Colin Barkell, Brett Benowitz, Joe Joseph. Photo: Yadin Photography

We've seen his works performed in almost every conceivable time frame and context, but Shakespeare and Texas, I fear, make for strange bedfellows. About a decade ago, we had The Merry Wives of Windsor, Texas, a boisterous, yet barren, musical frolic with a title that tells all. Now comes Loveless Texas, a musical that resets the action of Love's Labour's Lost in 1929, with a cast of characters who shuttle between Texas and New Orleans, engaging in intrigues both financial and amatory. This setting and time frame make for a notably awkward fit, an attempt at matching doublet and hose with ten-gallon hats and cowboy boots that is as ungainly as it sounds.

Unlike Much Ado About Nothing or As You Like It, Love's Labour's Lost doesn't resonate much with modern audiences, in large part because its central conceit is so deeply rooted in the Renaissance mindset: Four young men, including the King of Navarre, take a three-year vow of celibacy, during which time they will dedicate themselves to study. Of course, no sooner has the pledge been taken than four lovely young ladies turn up and we're off to the races, each youth's resolve quickly crumbling in proximity to so much beauty and wit. The predictably comic wooing comes to a crashing halt with the arbitrary, abrupt announcement of an offstage death, which leaves the action unresolved until some unspecified future date.

Not everything the Bard gave us is filled with timeless insights. We can still appreciate the war of words between Beatrice and Benedick, the feuding lovers in Much Ado; everyone has met a pair like them. Similarly, Rosalind, the heroine of As You Like It, is possessed of an independent streak and sense of humor that is strikingly modern. But today the notion of abstaining from fleshly pleasures to cultivate the mind seems like the flimsiest possible setup for romantic comedy hijinks. In trying to find a fresh context for these often-unconvincing lovers' games, CailĂ­n Heffernan, author of Loveless Texas' book, spins a plot that is even less compelling than Shakespeare's original. Berowne Loveless Navarre, heir to an oil fortune, is an unregenerate playboy who gets into one scandalous scrape after another; his hard-drinking, hard-partying ways are amusingly documented in the opening number, "This Party Will Never End," in which he, accompanied by his good buds, Bubba and Duke, chase chorus girls at Texas Guinan's speakeasy and drunkenly take a dip in a Paris fountain. Berowne's brother, King, who controls the family purse strings and is fed up with seeing his family name associated with headline-making scandals, makes an unrefusable offer: All three young men will sign on as employees of the Navarre family firm for a term of three years, during which they must abstain from women and booze.

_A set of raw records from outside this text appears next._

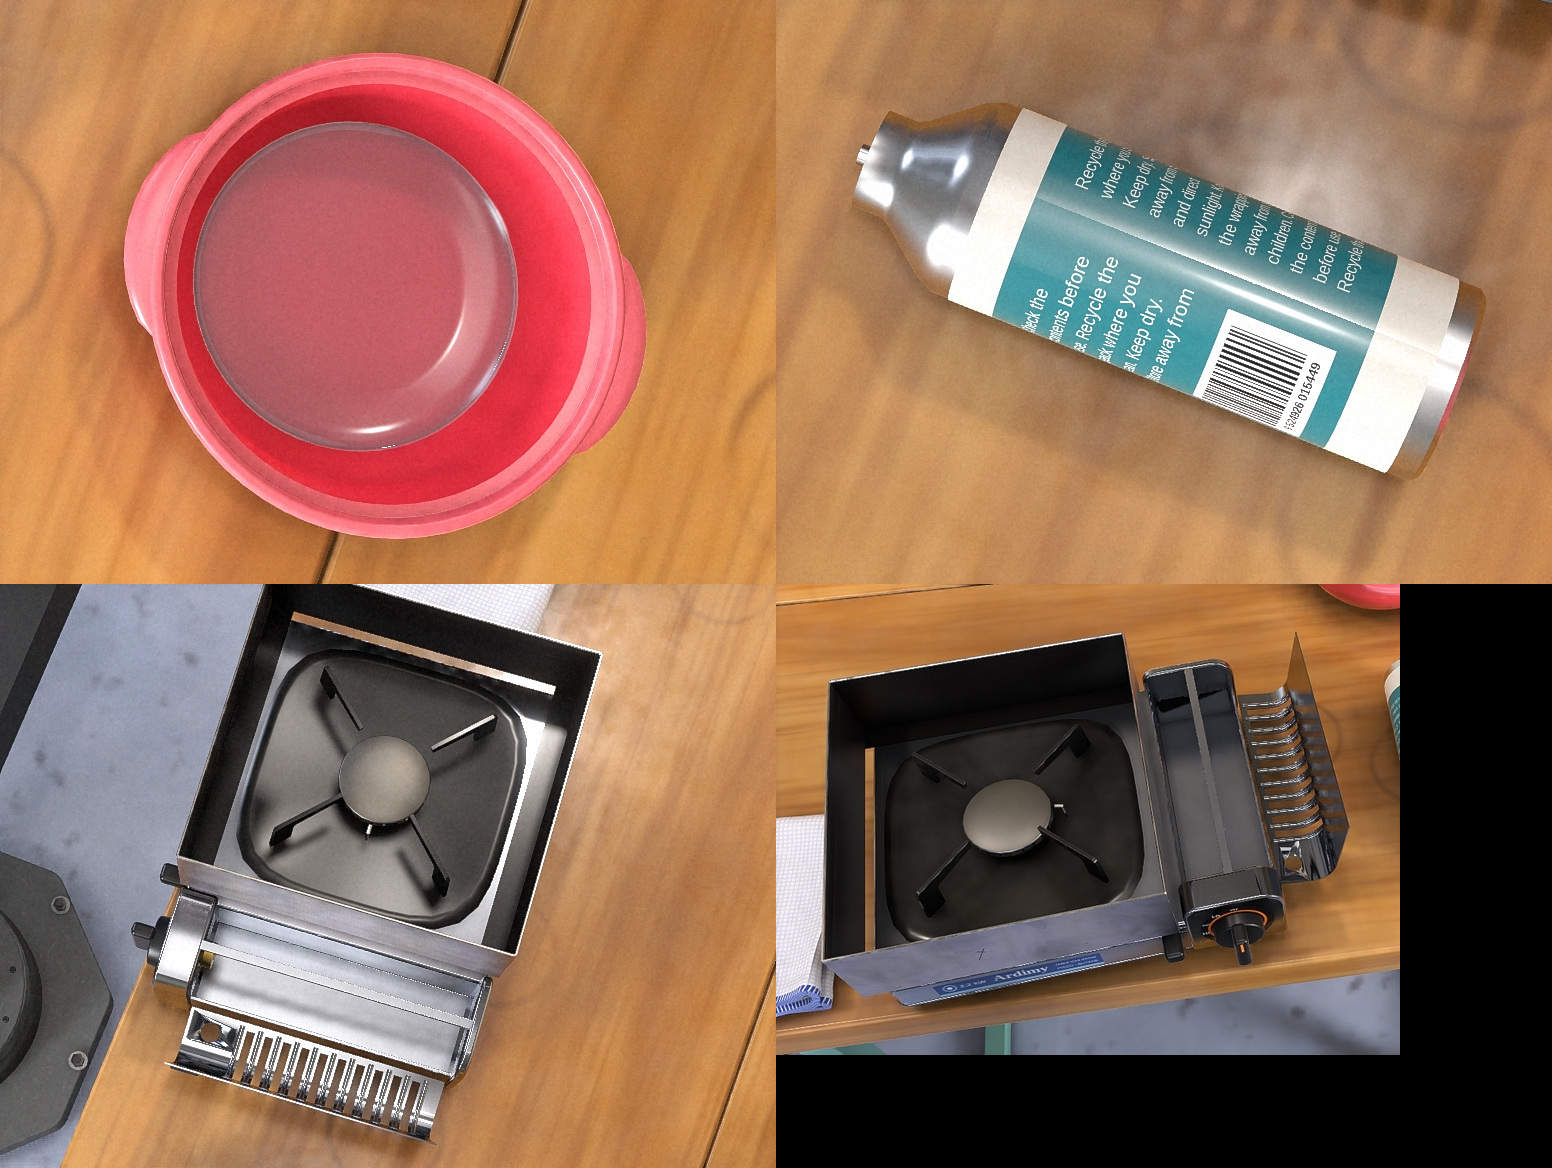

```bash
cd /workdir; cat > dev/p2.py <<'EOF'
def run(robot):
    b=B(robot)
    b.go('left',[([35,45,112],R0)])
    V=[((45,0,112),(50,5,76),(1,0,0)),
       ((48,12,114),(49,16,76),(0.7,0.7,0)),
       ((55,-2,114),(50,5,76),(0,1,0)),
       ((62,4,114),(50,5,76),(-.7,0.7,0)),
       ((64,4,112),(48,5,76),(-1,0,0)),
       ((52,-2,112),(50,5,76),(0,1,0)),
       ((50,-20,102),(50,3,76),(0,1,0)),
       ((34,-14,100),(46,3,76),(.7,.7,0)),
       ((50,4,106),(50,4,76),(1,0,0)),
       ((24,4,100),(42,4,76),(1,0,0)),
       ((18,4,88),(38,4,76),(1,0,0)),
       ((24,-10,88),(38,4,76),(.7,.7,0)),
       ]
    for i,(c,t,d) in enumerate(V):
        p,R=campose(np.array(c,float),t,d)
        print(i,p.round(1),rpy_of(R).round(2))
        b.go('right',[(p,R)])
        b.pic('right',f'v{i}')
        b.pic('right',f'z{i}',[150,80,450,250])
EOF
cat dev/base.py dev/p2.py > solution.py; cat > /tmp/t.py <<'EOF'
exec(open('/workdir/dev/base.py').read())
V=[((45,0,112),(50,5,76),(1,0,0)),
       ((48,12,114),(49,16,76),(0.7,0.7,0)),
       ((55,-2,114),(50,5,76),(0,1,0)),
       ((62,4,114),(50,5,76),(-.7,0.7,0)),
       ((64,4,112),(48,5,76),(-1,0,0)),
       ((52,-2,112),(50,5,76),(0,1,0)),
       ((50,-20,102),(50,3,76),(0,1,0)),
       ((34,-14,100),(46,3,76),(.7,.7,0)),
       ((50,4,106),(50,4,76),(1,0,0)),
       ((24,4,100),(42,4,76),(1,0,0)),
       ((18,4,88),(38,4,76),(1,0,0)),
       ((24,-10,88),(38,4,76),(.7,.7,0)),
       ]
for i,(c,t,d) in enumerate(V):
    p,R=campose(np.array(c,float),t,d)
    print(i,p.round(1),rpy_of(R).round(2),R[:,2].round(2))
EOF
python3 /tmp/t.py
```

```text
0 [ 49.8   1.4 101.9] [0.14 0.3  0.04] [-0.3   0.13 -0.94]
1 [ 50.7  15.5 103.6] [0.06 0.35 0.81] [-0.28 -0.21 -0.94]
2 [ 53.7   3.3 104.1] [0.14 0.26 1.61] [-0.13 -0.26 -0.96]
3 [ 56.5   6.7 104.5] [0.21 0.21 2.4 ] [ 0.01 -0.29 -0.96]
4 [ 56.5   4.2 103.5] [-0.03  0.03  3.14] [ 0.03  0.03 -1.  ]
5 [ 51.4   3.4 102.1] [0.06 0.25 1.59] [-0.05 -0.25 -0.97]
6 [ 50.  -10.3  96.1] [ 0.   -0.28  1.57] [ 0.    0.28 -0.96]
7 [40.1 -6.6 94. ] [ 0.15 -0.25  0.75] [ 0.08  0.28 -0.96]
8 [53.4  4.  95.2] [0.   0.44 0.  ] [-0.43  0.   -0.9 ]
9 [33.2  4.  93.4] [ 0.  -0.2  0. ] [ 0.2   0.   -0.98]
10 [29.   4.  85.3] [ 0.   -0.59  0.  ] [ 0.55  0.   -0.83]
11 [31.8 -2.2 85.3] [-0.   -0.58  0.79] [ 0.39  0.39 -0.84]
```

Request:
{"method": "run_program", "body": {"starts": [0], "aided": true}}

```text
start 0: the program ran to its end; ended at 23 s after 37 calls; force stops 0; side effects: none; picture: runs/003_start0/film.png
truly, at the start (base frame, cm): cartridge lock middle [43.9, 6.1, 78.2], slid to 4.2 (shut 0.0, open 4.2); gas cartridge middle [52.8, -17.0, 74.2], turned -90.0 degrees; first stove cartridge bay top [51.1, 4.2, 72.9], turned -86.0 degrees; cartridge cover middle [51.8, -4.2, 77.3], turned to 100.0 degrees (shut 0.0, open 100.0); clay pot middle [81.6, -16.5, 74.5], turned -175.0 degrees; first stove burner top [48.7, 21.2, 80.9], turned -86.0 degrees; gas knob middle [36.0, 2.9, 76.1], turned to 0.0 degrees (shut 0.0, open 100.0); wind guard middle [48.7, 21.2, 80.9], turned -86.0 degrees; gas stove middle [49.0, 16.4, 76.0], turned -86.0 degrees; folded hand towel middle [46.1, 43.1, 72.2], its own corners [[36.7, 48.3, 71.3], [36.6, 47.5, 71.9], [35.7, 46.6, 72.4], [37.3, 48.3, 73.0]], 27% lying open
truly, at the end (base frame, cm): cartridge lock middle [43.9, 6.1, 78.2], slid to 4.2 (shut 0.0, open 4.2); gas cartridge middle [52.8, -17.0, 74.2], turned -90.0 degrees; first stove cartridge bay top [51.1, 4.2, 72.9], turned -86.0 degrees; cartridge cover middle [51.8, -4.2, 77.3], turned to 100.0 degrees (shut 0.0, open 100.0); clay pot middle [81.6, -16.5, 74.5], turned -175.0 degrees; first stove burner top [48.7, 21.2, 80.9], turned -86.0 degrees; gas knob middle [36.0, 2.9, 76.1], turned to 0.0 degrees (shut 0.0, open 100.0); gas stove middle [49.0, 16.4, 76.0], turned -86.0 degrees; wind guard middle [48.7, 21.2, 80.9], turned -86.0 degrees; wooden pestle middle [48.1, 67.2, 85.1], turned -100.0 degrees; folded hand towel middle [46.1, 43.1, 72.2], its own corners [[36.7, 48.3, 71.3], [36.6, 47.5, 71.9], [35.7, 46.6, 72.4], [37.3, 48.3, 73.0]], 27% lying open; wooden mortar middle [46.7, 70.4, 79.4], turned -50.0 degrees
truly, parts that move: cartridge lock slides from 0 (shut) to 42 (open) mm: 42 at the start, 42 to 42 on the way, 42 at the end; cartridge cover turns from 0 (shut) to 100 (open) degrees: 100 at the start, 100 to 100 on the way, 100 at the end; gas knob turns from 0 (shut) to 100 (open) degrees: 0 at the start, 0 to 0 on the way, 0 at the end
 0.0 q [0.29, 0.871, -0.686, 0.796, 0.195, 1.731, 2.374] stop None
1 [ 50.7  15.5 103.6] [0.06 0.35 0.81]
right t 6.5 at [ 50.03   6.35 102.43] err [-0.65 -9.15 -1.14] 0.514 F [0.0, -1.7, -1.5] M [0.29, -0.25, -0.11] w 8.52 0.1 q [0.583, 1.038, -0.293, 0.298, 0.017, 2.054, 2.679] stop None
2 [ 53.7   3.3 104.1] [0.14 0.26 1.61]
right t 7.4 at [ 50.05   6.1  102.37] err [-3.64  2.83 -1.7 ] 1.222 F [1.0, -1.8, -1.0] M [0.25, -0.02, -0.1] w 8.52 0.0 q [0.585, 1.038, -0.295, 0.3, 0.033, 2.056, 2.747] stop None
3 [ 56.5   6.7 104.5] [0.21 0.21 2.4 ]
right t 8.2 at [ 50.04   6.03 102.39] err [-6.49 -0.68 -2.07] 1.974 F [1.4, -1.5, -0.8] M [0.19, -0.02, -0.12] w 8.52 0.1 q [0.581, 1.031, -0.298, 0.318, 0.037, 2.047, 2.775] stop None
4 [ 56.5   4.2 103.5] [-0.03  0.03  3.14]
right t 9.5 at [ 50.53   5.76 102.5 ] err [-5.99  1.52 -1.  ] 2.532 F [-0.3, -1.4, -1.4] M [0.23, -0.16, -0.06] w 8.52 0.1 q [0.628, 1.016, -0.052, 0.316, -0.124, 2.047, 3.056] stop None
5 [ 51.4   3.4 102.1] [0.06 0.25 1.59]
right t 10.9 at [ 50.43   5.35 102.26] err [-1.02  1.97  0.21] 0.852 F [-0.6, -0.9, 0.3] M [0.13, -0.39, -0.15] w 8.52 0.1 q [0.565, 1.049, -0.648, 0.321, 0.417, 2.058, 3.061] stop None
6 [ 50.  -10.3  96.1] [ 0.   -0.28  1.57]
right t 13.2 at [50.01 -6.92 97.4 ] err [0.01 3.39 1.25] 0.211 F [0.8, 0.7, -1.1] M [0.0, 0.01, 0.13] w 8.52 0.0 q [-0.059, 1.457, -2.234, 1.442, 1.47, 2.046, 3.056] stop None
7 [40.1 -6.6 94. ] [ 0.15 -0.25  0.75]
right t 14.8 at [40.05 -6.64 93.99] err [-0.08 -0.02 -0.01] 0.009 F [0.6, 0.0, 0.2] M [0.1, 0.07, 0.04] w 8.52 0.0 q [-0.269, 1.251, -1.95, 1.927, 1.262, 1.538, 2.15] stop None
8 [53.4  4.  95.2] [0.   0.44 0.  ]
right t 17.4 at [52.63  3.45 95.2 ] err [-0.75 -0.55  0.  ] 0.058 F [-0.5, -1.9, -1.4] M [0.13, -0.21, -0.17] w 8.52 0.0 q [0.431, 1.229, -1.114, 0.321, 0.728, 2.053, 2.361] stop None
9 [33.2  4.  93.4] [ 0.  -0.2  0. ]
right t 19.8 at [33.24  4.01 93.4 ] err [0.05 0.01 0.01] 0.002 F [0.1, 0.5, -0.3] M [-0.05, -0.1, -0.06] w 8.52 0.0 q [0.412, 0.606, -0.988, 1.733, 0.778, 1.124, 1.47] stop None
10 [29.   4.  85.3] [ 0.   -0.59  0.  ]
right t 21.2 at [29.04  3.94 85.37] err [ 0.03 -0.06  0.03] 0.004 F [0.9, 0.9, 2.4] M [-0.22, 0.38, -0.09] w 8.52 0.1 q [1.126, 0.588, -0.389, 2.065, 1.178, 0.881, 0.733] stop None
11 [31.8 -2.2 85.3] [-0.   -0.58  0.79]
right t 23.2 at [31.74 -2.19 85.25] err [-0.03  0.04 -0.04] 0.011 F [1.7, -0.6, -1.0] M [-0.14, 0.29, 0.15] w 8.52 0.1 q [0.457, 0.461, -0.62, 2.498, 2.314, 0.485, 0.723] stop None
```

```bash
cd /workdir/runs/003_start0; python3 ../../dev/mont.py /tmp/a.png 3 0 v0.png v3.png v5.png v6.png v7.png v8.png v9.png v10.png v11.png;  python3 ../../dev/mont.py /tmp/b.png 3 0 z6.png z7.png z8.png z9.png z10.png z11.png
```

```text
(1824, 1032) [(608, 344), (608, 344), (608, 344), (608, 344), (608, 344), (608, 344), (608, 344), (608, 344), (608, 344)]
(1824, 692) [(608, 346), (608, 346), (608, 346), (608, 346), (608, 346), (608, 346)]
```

Berowne and the others reluctantly agree to this plan, although it's never clear what's in it for Bubba and Duke. The feminine contingent arrives in the form of LaReine Beausoleil, daughter of a New Orleans dealmaker, and her lady friends. King previously agreed to sell a piece of land to LaReine's ailing father, thinking that it was barren of oil; now that it is producing gushers, he wants to renege on the deal. At least, I think this is the case: The actors tend to rattle through the expository dialogue, apparently to dispense with it as quickly as possible. (The notorious original ending is shifted to the end of the first act, to provide a suitable moment of pre-intermission conflict.)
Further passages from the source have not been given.